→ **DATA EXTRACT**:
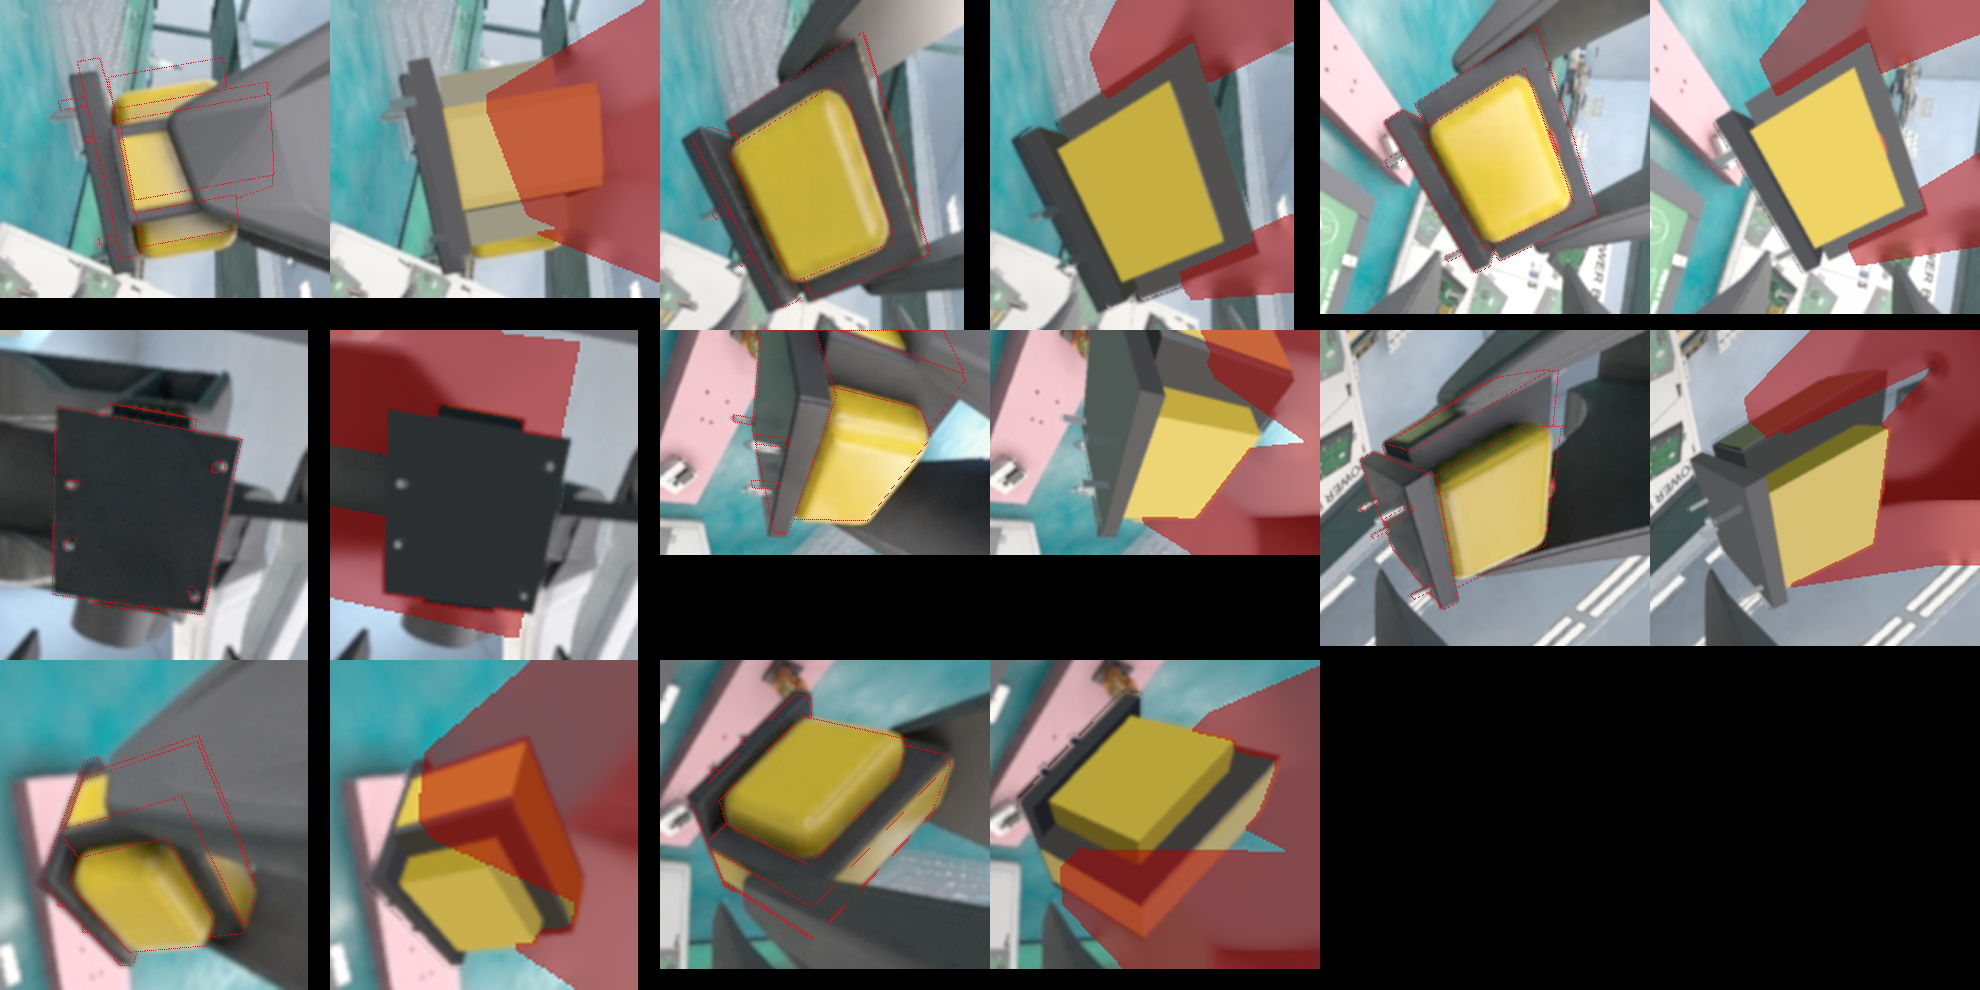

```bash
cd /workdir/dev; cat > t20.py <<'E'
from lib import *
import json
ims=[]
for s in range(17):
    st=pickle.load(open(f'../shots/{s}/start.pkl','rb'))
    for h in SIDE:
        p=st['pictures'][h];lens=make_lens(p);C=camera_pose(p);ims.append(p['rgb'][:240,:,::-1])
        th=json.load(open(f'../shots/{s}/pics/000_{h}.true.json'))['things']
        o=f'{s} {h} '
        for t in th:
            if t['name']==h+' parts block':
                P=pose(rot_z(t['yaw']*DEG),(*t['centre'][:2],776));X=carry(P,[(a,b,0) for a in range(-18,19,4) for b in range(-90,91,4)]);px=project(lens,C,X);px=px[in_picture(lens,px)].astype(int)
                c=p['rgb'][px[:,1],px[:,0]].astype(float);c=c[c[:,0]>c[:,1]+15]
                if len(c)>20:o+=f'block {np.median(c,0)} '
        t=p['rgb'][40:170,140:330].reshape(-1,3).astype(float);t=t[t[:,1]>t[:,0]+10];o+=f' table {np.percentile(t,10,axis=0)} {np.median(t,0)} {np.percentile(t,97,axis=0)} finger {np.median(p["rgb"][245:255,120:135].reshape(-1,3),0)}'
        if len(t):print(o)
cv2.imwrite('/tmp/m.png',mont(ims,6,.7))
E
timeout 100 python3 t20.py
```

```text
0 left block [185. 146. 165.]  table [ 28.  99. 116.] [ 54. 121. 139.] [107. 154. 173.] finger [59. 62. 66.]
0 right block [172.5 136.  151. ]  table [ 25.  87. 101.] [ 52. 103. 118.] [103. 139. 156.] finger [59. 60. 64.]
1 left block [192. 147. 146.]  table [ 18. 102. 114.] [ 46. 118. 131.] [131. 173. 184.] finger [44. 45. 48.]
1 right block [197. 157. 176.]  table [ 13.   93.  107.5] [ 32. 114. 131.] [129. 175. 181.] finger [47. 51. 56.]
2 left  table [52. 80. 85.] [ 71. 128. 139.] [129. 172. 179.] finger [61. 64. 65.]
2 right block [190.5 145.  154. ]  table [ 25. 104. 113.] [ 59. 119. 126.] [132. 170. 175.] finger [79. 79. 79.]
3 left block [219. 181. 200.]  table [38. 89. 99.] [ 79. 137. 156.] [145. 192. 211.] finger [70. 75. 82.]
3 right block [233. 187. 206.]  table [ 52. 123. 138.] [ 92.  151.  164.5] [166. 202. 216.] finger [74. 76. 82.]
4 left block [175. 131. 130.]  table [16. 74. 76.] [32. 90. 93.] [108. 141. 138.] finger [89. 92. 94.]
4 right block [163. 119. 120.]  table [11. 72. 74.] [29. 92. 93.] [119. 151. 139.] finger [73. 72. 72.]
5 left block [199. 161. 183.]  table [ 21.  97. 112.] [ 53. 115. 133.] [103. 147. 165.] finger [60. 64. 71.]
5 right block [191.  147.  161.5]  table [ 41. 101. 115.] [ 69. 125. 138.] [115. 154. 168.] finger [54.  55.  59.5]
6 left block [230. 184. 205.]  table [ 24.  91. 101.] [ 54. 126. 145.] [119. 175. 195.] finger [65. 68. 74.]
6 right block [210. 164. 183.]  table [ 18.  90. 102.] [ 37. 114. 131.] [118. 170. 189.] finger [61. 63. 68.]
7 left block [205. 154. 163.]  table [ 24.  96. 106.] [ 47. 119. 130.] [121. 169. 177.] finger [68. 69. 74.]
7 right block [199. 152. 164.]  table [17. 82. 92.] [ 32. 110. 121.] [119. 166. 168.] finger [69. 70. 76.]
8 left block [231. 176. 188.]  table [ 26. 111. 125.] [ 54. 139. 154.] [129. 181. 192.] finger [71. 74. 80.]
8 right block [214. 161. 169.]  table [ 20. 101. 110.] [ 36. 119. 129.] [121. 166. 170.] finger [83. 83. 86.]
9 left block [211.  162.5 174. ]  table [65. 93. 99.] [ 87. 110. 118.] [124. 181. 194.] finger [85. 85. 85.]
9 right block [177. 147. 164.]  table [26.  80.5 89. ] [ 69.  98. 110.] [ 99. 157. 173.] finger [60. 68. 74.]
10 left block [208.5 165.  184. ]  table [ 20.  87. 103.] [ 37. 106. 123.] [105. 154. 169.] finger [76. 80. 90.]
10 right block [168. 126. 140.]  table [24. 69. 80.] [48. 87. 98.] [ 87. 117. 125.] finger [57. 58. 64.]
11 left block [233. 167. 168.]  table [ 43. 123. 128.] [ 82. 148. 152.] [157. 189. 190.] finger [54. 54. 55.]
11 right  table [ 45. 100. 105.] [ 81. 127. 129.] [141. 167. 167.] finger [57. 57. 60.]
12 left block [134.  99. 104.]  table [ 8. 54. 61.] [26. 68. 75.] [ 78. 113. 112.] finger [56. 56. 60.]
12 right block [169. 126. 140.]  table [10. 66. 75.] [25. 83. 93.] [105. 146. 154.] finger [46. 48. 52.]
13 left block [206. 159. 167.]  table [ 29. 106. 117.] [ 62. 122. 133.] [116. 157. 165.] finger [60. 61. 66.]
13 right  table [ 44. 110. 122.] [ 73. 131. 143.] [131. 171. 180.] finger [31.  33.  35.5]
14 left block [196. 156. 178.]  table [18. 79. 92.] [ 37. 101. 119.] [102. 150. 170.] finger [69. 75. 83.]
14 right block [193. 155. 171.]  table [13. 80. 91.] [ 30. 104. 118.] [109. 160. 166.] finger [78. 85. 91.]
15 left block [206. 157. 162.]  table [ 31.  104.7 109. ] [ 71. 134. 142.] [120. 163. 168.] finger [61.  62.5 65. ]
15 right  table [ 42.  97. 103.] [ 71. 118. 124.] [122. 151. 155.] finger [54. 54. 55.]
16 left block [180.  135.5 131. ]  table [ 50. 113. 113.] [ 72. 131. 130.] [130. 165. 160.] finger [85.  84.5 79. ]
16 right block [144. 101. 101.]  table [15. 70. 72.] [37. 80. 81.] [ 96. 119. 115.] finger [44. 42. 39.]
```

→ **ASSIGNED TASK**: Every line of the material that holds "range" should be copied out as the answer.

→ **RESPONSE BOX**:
for s in range(17):
                P=pose(rot_z(t['yaw']*DEG),(*t['centre'][:2],776));X=carry(P,[(a,b,0) for a in range(-18,19,4) for b in range(-90,91,4)]);px=project(lens,C,X);px=px[in_picture(lens,px)].astype(int)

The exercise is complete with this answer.